Sir Max Mallowan (born May 6, 1904, London, England—died August 19, 1978, Greenway House, Galmpton, Devon) was a British archaeologist who made major contributions as an excavator and educator.
After receiving a degree in classics at New College, Oxford, he began his long career as a field archaeologist. His excavations were carried out in the Near East, at first as assistant to Sir Leonard Woolley at Ur (1925–30) and to R. Campbell Thompson at Nineveh (1931–1932). He later directed excavations at Tall Arpachiyah, Iraq (1933); Chagar Bazar (1935–37), Tall Birāk (Tell Brak; 1937–38), and the Balīkh Valley (1938), Syria; and Nimrūd (1949–58).
At the British School of Archaeology, Baghdad, Mallowan was director (1947–61), chairman (1966–70), and president (1970–78).

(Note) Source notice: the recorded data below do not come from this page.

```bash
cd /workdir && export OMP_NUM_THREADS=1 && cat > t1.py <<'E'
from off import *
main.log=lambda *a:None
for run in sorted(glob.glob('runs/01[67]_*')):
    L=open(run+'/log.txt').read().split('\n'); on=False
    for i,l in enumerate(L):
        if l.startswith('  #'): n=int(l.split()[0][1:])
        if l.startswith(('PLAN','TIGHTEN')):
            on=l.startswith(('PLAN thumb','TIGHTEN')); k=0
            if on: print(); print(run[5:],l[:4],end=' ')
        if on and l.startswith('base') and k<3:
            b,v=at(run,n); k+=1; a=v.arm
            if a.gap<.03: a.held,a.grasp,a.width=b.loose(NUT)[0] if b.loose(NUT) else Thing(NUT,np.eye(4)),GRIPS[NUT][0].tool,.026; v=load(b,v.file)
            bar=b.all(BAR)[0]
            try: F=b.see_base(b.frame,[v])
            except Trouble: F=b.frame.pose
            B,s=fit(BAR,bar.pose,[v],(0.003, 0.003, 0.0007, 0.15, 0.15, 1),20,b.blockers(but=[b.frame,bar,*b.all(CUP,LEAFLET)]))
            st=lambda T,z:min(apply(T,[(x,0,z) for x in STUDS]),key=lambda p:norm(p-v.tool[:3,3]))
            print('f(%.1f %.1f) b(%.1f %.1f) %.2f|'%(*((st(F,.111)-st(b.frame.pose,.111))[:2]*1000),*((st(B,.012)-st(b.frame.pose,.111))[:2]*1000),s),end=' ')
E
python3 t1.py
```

He was also professor (1947–62) and emeritus professor of western Asiatic archaeology at the University of London; fellow (1962–71) and emeritus fellow (1976) at All Souls College, Oxford; vice president (1961–62) of the British Academy; president (1961–78) of the British Institute of Persian Studies; and a trustee of the British Museum. He was knighted in 1968.
Mallowan married the novelist and playwright Agatha Christie (later Dame Agatha) in 1930. One year after her death in 1976, he married the archaeologist Barbara Parker. Mallowan’s publications include Early Mesopotamia and Iran (1965), Nimrud and Its Remains, 3 vol. (1966), and Elamite Problems (1969). He also contributed (1967–68) to the Cambridge Ancient History and edited (1948–65) the Penguin series on the Near East and western Asia. His autobiography was published as Mallowan’s Memoirs (1977).